Convicted killer wins bid for review of ‘no body, no parole’ refusal

A convicted wife-killer has been granted an application for review of a refusal to grant him conditional release because of Queensland’s ‘no body, no parole’ law.

Brisbane Supreme Court Justice Peter Davis today ordered that a Parole Board Queensland (PBQ) decision on 13 July 2021 to refuse an application by Clive Anthony Nicholson – who received a life sentence for the murder of his wife in 2006 – be set aside and a review granted.

It is believed this may be the first occasion on which a review of a ‘no body, no parole’ refusal has been ordered.

The body of mother-of-one Julie Rose Nicholson has never been found after she disappeared on the Gold Coast on or about 15 July 2003.

In a Supreme Court trial in February 2006, a jury found him guilty of Jodie’s murder, based on a prosecution case centred around a series of letters which Nicholson wrote to various people, including police, before he was arrested and charged with his wife’s murder.

Those letters included admissions to killing his wife, disposing of her body in the ocean off Southport Spit, and of his concern for his then three-year-old daughter’s future welfare.

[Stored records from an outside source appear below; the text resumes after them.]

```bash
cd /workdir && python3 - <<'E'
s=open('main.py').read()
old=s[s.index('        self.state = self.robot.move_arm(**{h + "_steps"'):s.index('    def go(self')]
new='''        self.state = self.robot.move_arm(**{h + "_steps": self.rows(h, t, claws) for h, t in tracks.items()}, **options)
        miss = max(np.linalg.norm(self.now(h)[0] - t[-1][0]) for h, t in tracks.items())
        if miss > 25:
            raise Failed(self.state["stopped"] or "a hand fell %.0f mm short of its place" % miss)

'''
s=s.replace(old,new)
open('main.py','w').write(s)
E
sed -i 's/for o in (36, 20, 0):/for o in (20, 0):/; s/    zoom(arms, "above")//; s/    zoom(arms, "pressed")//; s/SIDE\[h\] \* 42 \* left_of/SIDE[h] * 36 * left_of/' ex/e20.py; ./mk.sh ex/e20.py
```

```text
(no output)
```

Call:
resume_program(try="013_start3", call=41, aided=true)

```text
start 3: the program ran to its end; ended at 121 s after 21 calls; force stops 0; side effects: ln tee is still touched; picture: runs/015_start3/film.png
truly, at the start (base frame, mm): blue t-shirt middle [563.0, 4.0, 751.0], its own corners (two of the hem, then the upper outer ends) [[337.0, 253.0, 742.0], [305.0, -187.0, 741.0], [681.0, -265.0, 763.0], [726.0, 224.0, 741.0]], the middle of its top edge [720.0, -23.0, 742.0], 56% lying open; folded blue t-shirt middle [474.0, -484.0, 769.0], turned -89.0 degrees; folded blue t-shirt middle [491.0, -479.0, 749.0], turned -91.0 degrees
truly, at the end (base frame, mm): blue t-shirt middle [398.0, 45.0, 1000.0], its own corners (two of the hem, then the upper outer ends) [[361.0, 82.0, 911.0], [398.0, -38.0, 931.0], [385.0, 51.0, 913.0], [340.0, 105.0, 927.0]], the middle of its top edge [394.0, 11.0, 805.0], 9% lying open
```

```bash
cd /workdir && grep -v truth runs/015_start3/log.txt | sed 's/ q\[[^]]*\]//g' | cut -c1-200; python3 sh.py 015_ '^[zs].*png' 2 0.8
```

In August 2017, Queensland enacted a ‘no body, no parole’ law empowering PBQ to refuse parole to any prisoner until it was satisfied the convicted killer had satisfactorily cooperated in identifying the location of the victim’s body.

In January 2019, Nicholson changed his story regarding where he had left his wife’s body – telling police he buried her in bushland at Cedar Grove, 55km south-west of Brisbane.

He took police to the site, a private property, and it was searched using cadaver dogs, but no remains were found.

During Nicholson’s PBQ application a police detective submitted an adverse cooperation report in relation to the truthfulness, completeness and reliability of information or evidence provided by the prisoner in relation to the victim’s location.

“None of the information provided by Nicholson between 2003 and 2019 is considered significant or useful,” the detective’s statement said.

“None of the information … has resulted in any corroborative evidence to substantiate a site where the deceased’s body was disposed.”


Attempts by Nicholson to compel the detective to give oral evidence at his parole hearing were refused, with PBQ dismissing Nicholson’s application in July (2021).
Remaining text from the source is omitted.